Pickled silver carp
Calories, kcal: 146 Proteins, g: 9.9 Fats, g: 10.3 Carbohydrates, g: 3.3
Silver carp is a gregarious, pelagic, large fish belonging to the Carp order, the Ray-finned class. Silver carp has a moderately long, medium-sized body covered with light silvery scales, yellow fins, a broad head with a high forehead, a large mouth and small eyes below the level of the mouth. Silver carp is a large fish; in its natural environment, its weight can reach 20 kg, and its length is over 1 meter.
The fish lives mainly in the basins of the Amur River, in lakes and rivers of China and thanks to acclimatization in the Russian Federation, namely in the European part.
The fish is not predatory. The silver carp feeds on algae and phytoplankton, and also eats large amounts of blue-green algae (brilliant green). People have learned to use fish eating habits for their own purposes (calorizator). To maintain water in artificial reservoirs and clean them of "greenery", experts suggest keeping silver carp, since in the course of its life it carries out cleaning work.
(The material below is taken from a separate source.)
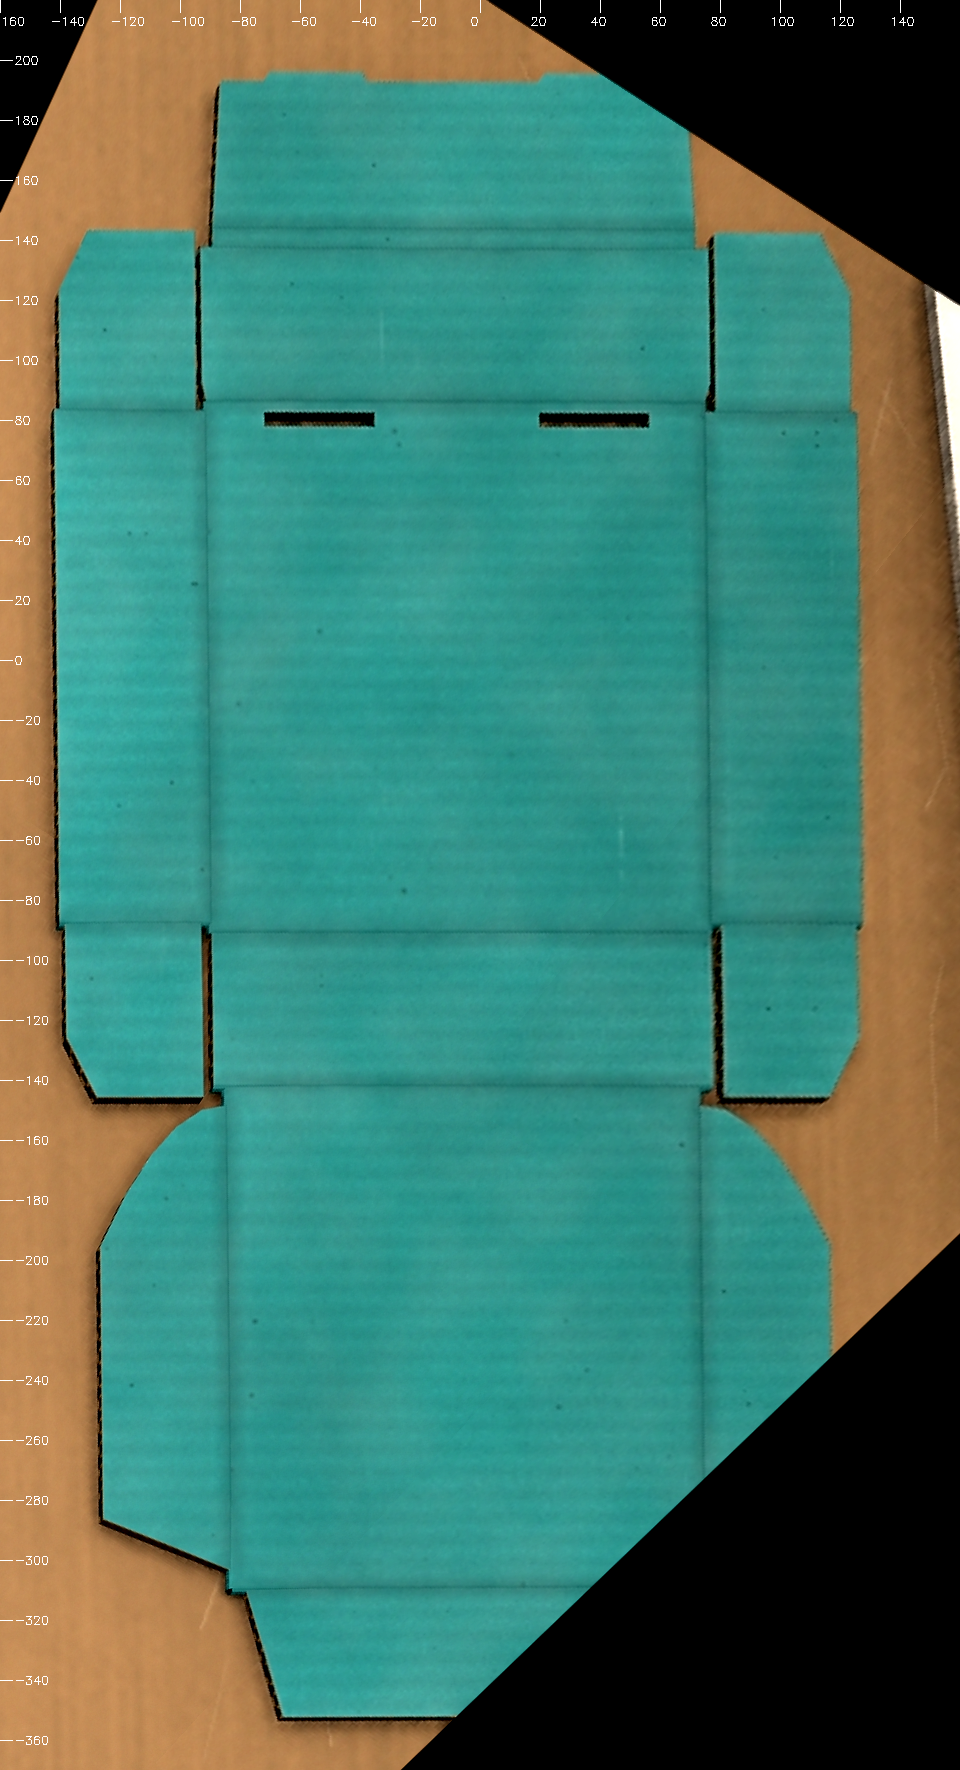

Calorie content of pickled silver carp
The calorie content of pickled silver carp is 146 kcal per 100 grams of product.
Composition of pickled silver carp
Silver carp meat contains vitamins A, B1, B2, microelements: potassium, sodium, sulfur, phosphorus.
Silver carp marinated in cooking
Silver carp is a popular fish in cooking, it is baked and fried, and first courses are made from it. When preparing dishes, use whole fish or fillets. Silver carp caviar is also very popular.
It should be noted separately the following type of fish products, like pickled silver carp, which stands out for its high consumer and taste qualities. Pickled silver carp can be purchased at any supermarket, but fish connoisseurs know that the best taste comes from cooking this dish on your own.
Before preparing the dish, the fish is cleaned, gutted, thoroughly washed, cut into pieces. When preparing pickled silver carp, you can use both fillets and whole fish. Small pieces of fish are salted and left alone for 5 hours. Then the pieces are washed and pickled using water and vinegar 9%, vegetable oil, peppercorns, cloves and bay leaves. The fish should be marinated for about 2 hours (calorizer). To emphasize the taste of marinated fish, it is served on the table with green and onions, as well as dill and parsley.